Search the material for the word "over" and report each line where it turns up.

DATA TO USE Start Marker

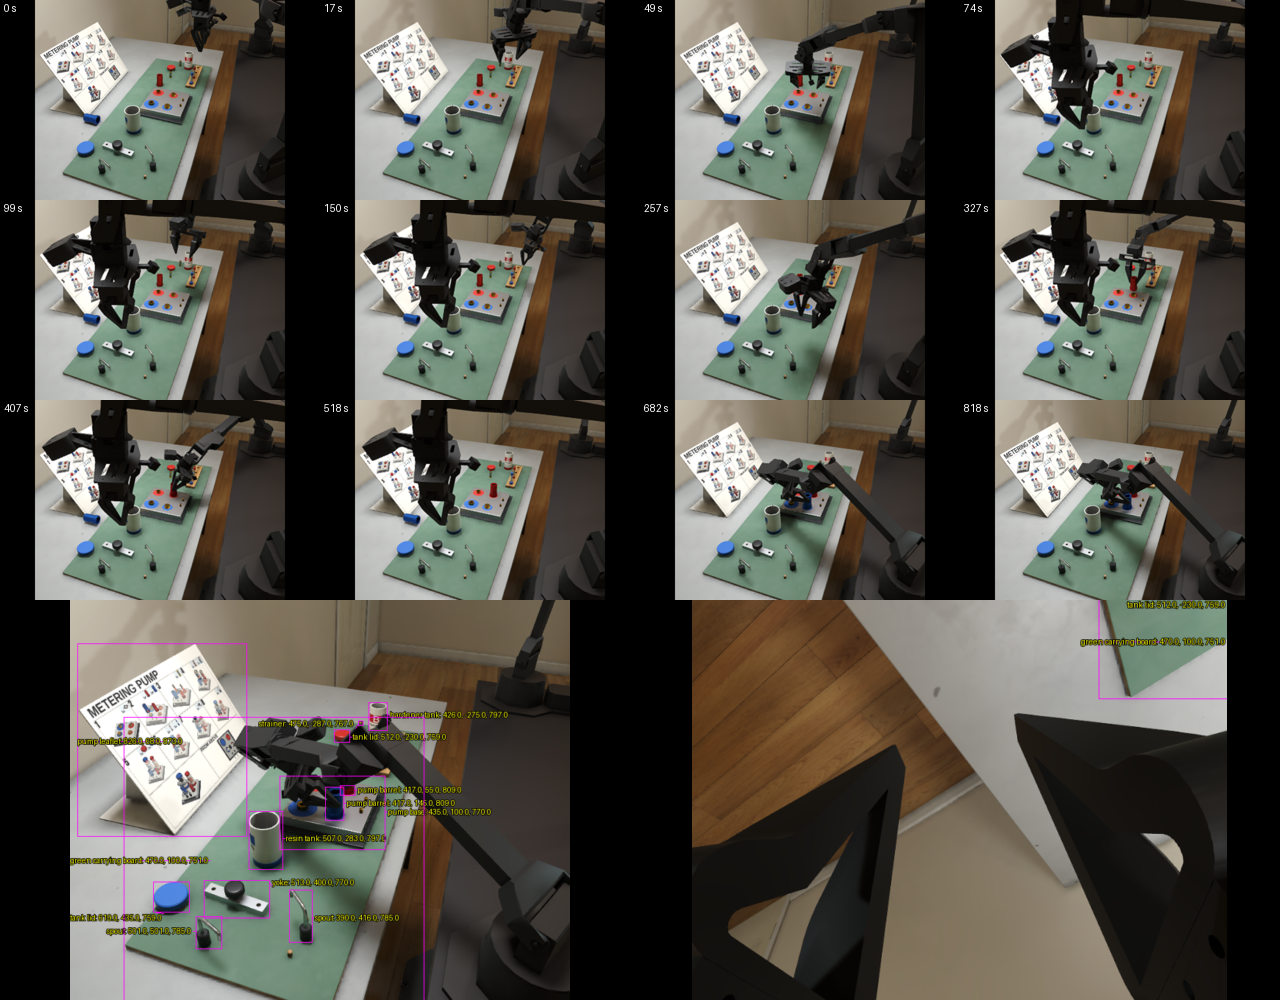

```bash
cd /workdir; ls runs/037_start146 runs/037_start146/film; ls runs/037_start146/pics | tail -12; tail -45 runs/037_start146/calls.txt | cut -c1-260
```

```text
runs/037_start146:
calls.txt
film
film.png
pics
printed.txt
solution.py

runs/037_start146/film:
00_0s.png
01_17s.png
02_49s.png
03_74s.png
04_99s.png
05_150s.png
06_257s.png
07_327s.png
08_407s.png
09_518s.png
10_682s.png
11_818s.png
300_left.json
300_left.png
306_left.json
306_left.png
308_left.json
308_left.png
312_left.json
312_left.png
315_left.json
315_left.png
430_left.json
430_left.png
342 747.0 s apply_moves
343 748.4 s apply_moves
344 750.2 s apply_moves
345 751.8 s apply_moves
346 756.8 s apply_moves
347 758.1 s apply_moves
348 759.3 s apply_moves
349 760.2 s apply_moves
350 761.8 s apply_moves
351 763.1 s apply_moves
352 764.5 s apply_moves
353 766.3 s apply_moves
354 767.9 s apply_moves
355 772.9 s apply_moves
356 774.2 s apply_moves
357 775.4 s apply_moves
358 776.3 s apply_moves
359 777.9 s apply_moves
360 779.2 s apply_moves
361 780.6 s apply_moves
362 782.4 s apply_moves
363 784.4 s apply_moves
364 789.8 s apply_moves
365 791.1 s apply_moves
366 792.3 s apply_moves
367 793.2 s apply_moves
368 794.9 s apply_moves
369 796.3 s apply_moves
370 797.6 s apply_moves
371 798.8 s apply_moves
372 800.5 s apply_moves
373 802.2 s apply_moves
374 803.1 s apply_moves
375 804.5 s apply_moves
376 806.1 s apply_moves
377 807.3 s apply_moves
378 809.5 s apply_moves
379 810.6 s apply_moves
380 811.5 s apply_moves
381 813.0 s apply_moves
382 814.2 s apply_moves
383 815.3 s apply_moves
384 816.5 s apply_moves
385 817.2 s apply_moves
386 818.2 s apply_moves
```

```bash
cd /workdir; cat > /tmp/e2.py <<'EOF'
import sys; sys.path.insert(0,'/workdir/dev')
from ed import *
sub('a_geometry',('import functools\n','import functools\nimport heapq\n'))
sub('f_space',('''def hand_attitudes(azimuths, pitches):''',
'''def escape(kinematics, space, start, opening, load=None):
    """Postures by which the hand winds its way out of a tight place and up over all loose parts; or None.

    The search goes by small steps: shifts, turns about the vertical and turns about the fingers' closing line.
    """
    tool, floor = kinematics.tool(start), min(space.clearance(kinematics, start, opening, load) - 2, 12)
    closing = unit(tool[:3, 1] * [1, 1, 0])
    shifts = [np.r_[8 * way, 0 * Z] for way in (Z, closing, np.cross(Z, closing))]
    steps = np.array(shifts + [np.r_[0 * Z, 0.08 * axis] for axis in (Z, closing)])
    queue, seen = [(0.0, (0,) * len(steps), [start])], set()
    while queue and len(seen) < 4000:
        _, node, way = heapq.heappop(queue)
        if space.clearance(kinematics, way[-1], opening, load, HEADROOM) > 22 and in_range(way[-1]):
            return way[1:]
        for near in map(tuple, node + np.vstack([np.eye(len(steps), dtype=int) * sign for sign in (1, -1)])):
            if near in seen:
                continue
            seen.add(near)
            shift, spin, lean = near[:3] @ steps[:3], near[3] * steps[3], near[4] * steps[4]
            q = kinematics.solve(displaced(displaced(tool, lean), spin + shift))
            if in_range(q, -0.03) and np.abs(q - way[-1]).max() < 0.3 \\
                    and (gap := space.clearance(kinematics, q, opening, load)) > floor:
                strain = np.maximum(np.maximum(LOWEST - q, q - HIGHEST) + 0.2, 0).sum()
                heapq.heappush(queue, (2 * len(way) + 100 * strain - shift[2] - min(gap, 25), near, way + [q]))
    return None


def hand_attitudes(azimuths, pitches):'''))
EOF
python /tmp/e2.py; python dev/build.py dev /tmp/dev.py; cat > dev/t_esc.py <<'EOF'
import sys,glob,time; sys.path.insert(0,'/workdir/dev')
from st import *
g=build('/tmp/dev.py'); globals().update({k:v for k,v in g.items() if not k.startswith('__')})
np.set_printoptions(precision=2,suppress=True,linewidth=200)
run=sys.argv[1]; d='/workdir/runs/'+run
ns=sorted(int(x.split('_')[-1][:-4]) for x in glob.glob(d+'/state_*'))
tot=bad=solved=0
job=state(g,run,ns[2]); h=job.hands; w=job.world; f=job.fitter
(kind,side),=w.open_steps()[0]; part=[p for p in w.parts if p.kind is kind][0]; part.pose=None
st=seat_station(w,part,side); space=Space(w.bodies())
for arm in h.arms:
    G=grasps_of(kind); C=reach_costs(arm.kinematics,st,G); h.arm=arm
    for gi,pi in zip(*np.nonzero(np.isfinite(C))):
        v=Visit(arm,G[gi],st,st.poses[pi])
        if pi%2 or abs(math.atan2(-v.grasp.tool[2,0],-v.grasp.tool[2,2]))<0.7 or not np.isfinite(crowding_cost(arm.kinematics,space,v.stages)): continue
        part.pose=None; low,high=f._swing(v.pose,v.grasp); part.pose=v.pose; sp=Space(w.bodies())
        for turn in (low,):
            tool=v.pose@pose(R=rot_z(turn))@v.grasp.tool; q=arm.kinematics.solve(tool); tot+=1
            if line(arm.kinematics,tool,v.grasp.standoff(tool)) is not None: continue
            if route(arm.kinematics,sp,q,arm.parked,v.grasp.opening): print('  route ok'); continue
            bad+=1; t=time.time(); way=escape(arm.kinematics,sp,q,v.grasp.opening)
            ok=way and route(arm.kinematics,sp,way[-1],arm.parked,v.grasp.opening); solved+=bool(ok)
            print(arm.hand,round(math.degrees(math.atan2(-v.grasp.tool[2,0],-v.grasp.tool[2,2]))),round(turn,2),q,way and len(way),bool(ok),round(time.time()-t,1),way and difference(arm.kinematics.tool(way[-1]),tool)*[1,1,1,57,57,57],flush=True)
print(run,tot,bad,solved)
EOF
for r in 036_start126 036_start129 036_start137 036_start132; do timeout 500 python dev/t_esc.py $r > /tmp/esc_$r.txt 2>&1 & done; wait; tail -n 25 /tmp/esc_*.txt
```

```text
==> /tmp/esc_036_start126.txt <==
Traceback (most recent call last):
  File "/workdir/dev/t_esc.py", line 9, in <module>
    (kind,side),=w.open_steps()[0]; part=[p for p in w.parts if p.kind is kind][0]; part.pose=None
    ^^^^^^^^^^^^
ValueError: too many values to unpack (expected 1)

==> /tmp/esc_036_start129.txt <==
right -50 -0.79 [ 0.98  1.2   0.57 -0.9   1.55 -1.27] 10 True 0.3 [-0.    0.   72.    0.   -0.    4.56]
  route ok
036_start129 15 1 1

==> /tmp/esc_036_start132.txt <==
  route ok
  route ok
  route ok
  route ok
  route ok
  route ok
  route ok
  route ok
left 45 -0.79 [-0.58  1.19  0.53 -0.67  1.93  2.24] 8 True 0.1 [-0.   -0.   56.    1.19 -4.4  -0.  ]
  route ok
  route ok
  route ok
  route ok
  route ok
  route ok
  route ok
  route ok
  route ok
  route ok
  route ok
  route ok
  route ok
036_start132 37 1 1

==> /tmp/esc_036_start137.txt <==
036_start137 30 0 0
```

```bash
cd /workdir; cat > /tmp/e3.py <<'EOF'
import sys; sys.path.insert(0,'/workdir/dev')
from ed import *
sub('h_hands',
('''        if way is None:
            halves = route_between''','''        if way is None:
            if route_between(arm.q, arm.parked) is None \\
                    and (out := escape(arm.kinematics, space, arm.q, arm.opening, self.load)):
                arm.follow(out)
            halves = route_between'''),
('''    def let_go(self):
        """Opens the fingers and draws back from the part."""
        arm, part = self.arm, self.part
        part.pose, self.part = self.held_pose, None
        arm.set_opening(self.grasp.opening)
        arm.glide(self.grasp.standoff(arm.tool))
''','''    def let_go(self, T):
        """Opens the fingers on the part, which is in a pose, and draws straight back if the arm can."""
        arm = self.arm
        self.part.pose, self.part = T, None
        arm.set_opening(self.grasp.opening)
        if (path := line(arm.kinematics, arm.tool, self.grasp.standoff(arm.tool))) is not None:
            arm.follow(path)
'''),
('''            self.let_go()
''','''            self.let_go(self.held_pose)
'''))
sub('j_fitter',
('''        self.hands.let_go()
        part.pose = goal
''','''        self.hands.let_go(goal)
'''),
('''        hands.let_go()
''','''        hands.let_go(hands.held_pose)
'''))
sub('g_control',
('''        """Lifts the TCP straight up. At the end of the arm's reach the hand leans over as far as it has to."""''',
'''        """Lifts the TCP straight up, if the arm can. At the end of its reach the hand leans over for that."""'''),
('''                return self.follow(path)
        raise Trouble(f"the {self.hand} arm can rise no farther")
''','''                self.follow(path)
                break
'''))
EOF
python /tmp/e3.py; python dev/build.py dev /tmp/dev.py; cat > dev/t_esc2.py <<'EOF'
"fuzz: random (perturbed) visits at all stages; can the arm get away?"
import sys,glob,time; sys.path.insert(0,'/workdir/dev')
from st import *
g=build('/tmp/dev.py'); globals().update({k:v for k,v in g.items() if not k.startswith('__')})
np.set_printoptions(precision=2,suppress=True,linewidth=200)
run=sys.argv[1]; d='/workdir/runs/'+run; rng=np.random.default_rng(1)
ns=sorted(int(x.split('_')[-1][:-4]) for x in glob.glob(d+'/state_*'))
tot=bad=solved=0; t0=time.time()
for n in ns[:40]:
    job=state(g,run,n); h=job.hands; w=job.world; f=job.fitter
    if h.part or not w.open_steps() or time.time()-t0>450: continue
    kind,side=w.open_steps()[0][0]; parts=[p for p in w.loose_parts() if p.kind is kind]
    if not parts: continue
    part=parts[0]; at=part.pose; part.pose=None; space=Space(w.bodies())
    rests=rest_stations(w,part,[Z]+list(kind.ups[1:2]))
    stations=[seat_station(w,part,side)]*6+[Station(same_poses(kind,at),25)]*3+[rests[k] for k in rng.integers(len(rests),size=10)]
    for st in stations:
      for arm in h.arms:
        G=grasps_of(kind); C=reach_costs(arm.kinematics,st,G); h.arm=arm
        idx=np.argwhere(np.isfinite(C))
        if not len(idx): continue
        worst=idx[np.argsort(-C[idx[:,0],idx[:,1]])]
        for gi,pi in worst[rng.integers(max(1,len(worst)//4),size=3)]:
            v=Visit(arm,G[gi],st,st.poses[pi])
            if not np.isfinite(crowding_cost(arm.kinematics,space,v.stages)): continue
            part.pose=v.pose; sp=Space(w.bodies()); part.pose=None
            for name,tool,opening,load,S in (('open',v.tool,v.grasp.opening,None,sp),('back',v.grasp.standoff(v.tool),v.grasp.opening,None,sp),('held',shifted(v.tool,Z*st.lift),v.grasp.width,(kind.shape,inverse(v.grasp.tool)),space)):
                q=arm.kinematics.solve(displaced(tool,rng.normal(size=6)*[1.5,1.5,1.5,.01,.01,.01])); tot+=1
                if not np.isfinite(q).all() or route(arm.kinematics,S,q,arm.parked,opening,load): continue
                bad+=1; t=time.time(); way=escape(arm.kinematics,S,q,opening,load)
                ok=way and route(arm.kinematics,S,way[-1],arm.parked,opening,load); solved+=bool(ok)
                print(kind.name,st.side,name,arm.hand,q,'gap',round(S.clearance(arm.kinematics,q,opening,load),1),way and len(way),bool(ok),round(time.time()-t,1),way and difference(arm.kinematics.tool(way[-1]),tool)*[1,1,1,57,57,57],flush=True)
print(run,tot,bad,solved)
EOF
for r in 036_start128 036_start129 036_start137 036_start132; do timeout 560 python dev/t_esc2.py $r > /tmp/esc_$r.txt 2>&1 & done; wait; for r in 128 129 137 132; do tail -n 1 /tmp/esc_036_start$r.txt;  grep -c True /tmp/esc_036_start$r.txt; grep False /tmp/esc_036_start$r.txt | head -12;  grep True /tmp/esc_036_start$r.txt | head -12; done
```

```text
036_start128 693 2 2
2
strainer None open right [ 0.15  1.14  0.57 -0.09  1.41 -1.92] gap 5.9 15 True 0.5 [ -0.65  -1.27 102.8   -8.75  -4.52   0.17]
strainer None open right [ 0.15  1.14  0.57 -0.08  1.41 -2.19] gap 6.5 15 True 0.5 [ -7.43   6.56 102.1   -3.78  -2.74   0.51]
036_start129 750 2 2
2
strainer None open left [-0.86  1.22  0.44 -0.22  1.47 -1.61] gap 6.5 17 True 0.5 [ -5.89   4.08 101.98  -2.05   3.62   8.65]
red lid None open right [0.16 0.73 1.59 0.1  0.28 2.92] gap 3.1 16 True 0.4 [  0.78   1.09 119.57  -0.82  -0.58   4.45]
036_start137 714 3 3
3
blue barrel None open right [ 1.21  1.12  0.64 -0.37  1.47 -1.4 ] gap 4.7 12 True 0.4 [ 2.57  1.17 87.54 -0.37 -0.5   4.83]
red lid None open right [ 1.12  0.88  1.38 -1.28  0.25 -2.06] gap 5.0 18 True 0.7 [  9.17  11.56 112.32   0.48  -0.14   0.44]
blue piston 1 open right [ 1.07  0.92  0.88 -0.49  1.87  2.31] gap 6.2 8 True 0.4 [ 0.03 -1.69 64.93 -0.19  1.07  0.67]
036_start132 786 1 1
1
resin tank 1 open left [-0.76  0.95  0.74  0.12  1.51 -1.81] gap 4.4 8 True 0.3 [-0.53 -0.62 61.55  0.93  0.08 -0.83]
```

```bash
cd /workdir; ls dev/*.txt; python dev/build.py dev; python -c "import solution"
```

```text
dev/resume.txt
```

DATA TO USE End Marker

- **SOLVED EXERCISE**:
    """Postures by which the hand winds its way out of a tight place and up over all loose parts; or None.
('''        """Lifts the TCP straight up. At the end of the arm's reach the hand leans over as far as it has to."""''',
'''        """Lifts the TCP straight up, if the arm can. At the end of its reach the hand leans over for that."""'''),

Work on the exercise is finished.